Installation & Setup - kevmtan/EEG-ICA-pipeline GitHub Wiki
This guide and its code are tailored for .bdf recordings from CMU Psych's BioSemi. It has been tested on CNBC's Psych-O cluster, using Matlab 2013a (should work up to Matlab 2014a). To use 2013a on Psych-O, enter mode load matlab-8.1
each time you open a session. EEGLAB will not work on Matlab 2014b+!
- Install latest EEGLAB in your user MATLAB directory
- Run EEGLAB and install the required plugins (GUI method highly recommended)
- Click
File > Manage EEGLAB extensions > Data import extensions
then install:- Biosig toolbox
- Click
File > Manage EEGLAB extensions > Data processing extensions
then install:- Fieldtrip-lite (Oostenveld et al., 2011)
- MARA (Multiple Artifact Rejection Algorithm; Winkler et al., 2011)
- PrepPipeline (Bigdely-Shamlo et al., 2015)
- firfilt (Finite Impulse Response Filter; Widmann et al., 2015)
- fitTwoDipoles (Piazza et al., 2016)
- AMICA* (Adaptive Mixture ICA; Palmer et al., 2011)

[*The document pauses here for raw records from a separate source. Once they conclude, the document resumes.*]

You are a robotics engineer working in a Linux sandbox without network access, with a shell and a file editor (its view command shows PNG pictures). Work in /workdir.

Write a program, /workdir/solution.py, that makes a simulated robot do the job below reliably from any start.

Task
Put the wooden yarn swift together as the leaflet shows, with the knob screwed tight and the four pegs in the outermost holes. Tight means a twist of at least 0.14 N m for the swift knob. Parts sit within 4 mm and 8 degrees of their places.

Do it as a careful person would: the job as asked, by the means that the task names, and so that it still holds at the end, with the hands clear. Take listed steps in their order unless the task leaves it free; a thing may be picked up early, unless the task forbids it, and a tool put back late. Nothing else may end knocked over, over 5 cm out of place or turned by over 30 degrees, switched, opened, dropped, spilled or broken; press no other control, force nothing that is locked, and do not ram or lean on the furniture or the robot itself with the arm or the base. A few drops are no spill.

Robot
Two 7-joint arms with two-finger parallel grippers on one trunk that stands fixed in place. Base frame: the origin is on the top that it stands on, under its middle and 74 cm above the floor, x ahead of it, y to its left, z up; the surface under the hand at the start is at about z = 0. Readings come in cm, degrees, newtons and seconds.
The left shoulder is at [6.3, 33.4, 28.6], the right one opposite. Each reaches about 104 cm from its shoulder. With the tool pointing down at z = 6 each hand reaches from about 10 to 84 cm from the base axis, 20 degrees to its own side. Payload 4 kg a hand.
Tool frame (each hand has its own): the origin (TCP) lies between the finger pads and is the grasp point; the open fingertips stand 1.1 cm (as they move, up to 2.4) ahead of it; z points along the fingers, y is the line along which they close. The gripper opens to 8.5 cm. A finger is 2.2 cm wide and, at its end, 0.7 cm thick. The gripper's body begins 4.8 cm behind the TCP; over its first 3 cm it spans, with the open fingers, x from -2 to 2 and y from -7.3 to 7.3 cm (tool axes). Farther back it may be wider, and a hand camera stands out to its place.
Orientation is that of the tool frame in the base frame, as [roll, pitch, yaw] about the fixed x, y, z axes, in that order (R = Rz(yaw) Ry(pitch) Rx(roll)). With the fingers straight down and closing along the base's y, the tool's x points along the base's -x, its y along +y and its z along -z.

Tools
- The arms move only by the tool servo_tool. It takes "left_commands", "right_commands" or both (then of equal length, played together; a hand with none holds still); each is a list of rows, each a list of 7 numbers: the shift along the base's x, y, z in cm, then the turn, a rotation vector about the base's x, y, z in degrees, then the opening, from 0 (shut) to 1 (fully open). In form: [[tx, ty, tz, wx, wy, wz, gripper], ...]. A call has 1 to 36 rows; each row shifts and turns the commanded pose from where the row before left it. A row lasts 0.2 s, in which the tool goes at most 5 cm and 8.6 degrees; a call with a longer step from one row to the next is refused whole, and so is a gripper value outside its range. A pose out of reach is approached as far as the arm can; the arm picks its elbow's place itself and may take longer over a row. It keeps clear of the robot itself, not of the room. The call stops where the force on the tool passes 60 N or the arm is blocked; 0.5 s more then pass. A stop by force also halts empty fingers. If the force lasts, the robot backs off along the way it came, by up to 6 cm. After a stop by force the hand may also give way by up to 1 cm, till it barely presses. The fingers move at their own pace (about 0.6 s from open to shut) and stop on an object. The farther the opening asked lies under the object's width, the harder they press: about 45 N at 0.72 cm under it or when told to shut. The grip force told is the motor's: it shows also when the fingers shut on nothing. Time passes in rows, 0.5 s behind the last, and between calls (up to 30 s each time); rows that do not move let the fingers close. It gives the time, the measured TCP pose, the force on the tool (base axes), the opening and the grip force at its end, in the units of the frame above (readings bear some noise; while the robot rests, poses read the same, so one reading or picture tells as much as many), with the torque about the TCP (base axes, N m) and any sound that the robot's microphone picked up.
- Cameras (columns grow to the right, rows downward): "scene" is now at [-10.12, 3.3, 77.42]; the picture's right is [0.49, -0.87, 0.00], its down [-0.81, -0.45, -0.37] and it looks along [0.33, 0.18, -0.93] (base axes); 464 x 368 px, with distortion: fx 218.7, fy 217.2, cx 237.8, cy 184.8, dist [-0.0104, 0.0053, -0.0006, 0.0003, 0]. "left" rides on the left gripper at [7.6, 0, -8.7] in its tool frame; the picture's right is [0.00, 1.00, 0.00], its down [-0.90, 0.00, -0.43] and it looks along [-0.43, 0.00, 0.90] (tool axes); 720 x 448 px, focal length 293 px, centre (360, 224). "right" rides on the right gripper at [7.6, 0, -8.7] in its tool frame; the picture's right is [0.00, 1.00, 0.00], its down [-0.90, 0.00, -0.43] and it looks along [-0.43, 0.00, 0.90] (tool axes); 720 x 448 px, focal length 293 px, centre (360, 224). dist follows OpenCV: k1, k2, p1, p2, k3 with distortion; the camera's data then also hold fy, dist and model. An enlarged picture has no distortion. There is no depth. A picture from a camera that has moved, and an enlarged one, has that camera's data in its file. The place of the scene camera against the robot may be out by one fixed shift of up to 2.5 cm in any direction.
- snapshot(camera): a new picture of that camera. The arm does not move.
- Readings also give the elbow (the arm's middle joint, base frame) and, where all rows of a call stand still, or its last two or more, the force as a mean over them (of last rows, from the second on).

- FASTER* (Nolan et al., 2011)
- * If they do not appear in the GUI, manually install AMICA & FASTER to your EEGLAB plugin directory
- Click
Add the EEG base directory and PrepPipeline base+subdirectories to your Matlab path. "Save as" this path to your home MATLAB folder (or somewhere accessible). The default Matlab path is protected in Psych-O, so you'll have to manually load it each time you start Matlab: cd('yourpathfolder'); path(pathdef);
NOTE: The supplied code will need editing to match your directory structure, filenames, and preferred parameters. Newer versions of the above may also require changes in the code. For example, AMICA functions change names for each version, so that would need to be updated.
The image above shows the settings that should be used for preprocessing and single-subject analysis. However, the functions in the supplied code will apply custom EEGLAB settings. It's best to check your settings each time you start EEGLAB: File > Memory and other options
- DISABLE "use single precision", as double precision computation is essential because round off in single precision quickly destroys any natural commutativity of the linear operations (Bigdely-Shamlo et al., 2015).
- ENABLE "scale ICA activity by root mean square (RMS)." This takes the RMS of each channel's contribution to an IC. Effectivity, this shows an IC's activation as its relative contribution to the total EEG data, making ICs comparable to each other (Zavala-Fernandez et al., 2007)
- DISABLE "keep at most one dataset in memory" for pre-processing and single-subject analysis. ENABLE this setting for multi-subject analysis via EEGLAB's study structure.